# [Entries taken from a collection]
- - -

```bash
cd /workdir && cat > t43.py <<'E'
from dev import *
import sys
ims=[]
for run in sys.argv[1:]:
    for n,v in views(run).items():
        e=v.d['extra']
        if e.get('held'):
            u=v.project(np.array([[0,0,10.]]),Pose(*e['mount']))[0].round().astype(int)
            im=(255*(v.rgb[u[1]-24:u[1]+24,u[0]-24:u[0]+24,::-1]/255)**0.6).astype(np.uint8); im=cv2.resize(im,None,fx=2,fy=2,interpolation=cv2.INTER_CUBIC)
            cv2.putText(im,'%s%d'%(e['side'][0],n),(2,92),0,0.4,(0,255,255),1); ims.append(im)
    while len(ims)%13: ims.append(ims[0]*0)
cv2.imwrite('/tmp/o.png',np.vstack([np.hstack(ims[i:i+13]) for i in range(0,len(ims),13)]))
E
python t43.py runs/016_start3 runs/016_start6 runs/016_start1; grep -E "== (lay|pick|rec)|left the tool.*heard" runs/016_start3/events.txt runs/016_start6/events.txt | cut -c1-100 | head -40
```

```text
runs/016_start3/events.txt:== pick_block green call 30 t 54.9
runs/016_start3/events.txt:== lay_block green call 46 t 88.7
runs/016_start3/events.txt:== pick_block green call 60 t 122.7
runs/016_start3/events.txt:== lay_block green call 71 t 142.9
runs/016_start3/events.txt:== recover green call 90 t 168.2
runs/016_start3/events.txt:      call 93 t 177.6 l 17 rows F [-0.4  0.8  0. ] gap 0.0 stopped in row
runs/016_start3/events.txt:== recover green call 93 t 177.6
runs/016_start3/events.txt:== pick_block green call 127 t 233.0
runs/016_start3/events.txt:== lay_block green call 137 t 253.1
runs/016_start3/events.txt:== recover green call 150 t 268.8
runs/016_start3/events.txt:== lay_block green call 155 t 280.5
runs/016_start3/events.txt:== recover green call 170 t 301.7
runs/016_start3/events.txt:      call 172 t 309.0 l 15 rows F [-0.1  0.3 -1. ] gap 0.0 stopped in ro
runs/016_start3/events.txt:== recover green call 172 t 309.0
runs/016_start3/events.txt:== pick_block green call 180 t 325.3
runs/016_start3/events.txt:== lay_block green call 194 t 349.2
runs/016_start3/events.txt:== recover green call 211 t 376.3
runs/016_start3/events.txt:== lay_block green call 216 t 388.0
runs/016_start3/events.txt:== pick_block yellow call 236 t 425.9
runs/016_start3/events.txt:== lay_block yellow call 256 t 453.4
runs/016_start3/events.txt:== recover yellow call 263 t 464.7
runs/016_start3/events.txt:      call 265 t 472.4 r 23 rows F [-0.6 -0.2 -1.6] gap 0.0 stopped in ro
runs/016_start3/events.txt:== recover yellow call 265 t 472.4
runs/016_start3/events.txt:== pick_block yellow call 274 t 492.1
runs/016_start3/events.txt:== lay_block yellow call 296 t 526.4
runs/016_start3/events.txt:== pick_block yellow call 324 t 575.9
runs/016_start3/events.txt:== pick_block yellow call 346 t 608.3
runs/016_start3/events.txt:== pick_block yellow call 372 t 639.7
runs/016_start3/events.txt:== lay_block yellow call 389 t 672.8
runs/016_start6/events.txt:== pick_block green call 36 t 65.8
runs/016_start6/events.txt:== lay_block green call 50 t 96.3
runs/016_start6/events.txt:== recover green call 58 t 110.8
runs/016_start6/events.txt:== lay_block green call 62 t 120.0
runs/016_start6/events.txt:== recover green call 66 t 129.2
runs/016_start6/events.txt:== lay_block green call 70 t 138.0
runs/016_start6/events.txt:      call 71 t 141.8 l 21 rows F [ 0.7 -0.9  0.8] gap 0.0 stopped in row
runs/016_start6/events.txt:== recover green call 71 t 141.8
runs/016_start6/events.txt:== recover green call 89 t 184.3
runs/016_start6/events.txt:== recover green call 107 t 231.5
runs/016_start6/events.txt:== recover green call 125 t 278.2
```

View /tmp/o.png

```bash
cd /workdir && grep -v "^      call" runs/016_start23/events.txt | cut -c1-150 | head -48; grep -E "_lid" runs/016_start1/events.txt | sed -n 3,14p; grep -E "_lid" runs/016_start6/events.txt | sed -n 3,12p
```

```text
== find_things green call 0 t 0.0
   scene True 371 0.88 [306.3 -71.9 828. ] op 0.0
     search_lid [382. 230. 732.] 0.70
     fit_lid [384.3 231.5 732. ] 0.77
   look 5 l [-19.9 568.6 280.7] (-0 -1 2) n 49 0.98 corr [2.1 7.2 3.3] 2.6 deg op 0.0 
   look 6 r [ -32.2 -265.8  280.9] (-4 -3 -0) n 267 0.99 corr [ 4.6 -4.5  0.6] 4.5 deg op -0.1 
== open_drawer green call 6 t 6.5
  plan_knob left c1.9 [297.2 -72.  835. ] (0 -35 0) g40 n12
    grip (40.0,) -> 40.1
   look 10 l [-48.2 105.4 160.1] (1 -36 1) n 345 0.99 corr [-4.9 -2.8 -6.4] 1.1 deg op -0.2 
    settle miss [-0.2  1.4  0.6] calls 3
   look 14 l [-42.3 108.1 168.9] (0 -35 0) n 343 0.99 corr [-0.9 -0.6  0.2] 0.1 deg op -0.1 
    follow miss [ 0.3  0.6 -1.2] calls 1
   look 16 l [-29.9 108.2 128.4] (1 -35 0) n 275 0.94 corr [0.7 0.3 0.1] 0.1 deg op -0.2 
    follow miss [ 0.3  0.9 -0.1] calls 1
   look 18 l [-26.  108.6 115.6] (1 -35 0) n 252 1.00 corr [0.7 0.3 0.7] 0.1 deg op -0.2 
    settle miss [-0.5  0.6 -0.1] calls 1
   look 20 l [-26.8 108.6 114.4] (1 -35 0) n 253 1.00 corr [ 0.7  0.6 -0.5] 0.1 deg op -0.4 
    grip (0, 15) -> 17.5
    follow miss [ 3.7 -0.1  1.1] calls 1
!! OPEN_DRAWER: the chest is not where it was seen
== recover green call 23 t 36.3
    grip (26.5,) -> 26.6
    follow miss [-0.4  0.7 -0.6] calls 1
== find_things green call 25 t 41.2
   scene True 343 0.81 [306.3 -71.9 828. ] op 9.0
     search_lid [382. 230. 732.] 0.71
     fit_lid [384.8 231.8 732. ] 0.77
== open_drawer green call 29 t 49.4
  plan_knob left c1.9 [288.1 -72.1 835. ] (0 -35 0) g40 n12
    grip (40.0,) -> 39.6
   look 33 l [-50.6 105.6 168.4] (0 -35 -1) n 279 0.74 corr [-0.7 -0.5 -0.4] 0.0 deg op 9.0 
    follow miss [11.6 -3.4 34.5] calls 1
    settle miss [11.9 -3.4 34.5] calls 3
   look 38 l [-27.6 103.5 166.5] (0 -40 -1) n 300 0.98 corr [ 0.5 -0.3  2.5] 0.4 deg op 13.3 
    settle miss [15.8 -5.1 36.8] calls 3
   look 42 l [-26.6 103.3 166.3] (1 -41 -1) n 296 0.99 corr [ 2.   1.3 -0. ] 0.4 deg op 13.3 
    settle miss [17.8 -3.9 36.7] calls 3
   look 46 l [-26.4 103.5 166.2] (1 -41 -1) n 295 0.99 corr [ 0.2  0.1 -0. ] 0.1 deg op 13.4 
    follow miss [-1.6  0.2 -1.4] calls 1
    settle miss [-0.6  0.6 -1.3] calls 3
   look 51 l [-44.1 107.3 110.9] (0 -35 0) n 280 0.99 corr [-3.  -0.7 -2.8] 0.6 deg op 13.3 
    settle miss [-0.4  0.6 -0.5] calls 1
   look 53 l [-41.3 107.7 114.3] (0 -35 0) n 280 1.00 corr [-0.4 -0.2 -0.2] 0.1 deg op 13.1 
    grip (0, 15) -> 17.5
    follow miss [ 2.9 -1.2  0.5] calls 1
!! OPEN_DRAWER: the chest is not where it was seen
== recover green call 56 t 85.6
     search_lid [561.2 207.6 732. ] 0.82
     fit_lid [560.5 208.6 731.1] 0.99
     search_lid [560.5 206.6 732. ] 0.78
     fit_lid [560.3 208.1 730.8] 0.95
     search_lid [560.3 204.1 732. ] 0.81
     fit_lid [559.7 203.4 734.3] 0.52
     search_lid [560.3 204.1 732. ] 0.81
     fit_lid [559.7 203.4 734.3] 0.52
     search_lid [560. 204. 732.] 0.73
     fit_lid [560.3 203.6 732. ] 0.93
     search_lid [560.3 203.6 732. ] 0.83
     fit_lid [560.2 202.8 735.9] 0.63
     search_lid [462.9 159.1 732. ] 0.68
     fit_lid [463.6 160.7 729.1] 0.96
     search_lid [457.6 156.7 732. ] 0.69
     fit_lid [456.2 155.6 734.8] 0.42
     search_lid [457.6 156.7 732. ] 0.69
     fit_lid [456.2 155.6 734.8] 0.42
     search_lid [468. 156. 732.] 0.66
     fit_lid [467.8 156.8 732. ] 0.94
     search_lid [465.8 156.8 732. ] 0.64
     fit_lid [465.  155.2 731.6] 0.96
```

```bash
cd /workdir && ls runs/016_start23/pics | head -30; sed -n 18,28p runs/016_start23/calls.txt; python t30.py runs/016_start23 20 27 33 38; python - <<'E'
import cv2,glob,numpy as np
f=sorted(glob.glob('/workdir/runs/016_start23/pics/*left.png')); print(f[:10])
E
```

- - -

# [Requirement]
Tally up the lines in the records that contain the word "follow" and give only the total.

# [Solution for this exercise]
7